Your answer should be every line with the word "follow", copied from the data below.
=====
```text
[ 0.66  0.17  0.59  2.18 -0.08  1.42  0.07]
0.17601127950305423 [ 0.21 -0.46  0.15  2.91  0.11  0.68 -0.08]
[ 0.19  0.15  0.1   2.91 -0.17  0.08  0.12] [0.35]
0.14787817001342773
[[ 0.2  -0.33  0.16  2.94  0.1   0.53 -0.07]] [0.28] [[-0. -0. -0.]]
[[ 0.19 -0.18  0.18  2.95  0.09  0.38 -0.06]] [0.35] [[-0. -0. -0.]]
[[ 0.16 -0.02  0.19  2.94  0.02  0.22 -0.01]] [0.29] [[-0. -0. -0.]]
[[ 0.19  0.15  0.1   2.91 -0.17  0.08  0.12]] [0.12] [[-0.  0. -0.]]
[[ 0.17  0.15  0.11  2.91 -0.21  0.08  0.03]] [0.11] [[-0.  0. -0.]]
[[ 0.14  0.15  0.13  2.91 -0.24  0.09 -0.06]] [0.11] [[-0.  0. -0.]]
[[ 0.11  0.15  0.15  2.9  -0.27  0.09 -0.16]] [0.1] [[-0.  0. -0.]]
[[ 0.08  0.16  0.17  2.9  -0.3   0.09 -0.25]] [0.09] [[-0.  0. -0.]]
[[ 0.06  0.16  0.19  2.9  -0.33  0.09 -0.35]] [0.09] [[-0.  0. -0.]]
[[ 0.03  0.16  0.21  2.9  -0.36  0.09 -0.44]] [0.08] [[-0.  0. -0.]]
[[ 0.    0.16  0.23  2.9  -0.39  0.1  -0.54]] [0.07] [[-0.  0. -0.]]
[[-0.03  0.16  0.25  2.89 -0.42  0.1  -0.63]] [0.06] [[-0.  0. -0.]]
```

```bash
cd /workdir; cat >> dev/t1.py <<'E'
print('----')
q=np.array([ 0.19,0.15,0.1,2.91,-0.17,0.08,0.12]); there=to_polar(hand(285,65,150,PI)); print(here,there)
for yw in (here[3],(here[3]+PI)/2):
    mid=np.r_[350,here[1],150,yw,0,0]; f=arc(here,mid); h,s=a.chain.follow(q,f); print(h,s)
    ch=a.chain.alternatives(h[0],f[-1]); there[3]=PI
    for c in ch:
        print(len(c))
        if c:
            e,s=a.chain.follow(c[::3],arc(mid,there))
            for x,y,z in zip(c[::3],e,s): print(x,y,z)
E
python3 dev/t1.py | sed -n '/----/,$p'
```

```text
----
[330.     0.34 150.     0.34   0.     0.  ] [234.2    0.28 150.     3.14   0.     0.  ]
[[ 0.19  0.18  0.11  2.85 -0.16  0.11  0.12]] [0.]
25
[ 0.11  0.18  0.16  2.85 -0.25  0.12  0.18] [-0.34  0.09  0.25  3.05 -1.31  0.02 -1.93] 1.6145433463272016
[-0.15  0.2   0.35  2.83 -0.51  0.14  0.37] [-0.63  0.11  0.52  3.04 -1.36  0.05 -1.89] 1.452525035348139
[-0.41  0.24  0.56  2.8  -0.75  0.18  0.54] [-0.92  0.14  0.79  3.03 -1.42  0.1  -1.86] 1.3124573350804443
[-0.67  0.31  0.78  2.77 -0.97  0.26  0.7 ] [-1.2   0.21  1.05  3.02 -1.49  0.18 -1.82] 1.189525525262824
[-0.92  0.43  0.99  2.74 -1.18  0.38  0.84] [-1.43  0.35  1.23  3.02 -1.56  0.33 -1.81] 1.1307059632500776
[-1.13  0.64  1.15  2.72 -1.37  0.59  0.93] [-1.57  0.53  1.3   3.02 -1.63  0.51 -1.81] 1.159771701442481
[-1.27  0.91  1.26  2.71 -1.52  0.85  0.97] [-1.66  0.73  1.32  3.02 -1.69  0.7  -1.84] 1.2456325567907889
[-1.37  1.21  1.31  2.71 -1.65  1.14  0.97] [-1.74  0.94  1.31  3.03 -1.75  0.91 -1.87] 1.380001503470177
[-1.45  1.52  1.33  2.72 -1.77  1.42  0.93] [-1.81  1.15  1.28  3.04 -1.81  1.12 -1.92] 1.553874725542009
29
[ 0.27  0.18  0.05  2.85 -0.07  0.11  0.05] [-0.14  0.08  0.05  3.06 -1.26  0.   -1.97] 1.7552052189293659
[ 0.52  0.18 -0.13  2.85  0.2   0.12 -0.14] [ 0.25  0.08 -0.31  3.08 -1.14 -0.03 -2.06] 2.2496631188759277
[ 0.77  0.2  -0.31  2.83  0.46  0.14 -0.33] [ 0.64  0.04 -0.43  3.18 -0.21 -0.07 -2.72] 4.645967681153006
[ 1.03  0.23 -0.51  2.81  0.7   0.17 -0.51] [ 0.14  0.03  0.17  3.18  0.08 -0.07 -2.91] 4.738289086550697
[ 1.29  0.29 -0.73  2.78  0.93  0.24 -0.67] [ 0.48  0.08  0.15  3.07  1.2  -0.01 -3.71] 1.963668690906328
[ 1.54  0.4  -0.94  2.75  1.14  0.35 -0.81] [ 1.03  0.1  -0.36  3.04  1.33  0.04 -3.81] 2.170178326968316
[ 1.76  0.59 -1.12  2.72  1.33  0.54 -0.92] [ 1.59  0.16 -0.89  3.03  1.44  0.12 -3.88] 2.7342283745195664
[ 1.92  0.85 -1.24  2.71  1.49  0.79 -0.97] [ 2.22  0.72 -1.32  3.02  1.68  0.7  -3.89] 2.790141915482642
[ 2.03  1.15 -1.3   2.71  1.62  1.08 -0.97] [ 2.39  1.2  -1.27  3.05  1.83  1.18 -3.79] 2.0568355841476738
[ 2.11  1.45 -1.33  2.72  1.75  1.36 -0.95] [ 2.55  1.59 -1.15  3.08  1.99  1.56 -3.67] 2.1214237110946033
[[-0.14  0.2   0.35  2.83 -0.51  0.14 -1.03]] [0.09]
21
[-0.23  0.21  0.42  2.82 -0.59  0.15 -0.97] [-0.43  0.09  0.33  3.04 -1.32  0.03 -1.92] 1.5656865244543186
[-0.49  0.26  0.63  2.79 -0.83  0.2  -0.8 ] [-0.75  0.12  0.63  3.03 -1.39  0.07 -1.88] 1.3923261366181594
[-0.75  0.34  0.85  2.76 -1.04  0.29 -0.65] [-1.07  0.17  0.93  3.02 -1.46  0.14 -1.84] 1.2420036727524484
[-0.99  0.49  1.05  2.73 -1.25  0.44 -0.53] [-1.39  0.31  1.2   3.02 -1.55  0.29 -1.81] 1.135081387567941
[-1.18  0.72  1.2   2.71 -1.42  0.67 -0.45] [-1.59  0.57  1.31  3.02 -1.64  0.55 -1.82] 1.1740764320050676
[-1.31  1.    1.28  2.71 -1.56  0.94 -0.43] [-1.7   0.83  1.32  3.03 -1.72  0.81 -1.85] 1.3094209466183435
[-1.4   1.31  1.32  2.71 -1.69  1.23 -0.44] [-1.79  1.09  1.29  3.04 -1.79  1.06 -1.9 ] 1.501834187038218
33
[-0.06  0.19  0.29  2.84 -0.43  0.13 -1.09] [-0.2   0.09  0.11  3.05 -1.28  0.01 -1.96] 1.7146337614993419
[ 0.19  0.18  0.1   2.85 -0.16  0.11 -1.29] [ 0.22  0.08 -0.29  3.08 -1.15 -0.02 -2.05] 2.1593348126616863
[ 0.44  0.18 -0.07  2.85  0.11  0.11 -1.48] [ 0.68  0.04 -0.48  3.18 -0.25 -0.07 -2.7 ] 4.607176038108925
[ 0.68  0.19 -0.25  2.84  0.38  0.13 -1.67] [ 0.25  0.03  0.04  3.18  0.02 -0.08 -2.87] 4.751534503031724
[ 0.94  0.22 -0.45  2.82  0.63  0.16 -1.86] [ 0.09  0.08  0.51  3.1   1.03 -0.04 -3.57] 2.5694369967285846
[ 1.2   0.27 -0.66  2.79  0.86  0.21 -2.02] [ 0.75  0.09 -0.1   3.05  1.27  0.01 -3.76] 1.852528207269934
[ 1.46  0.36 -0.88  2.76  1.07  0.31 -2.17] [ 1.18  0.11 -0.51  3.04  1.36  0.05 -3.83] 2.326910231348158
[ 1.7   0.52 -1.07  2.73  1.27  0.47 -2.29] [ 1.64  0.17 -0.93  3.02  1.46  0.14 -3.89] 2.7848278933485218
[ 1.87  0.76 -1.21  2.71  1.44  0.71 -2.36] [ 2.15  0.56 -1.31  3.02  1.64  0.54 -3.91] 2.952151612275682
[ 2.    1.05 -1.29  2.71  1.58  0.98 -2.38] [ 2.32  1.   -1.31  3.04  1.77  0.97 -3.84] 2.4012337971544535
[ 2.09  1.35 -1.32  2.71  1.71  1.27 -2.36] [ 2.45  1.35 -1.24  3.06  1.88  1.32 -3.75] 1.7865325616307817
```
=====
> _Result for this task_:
    mid=np.r_[350,here[1],150,yw,0,0]; f=arc(here,mid); h,s=a.chain.follow(q,f); print(h,s)
            e,s=a.chain.follow(c[::3],arc(mid,there))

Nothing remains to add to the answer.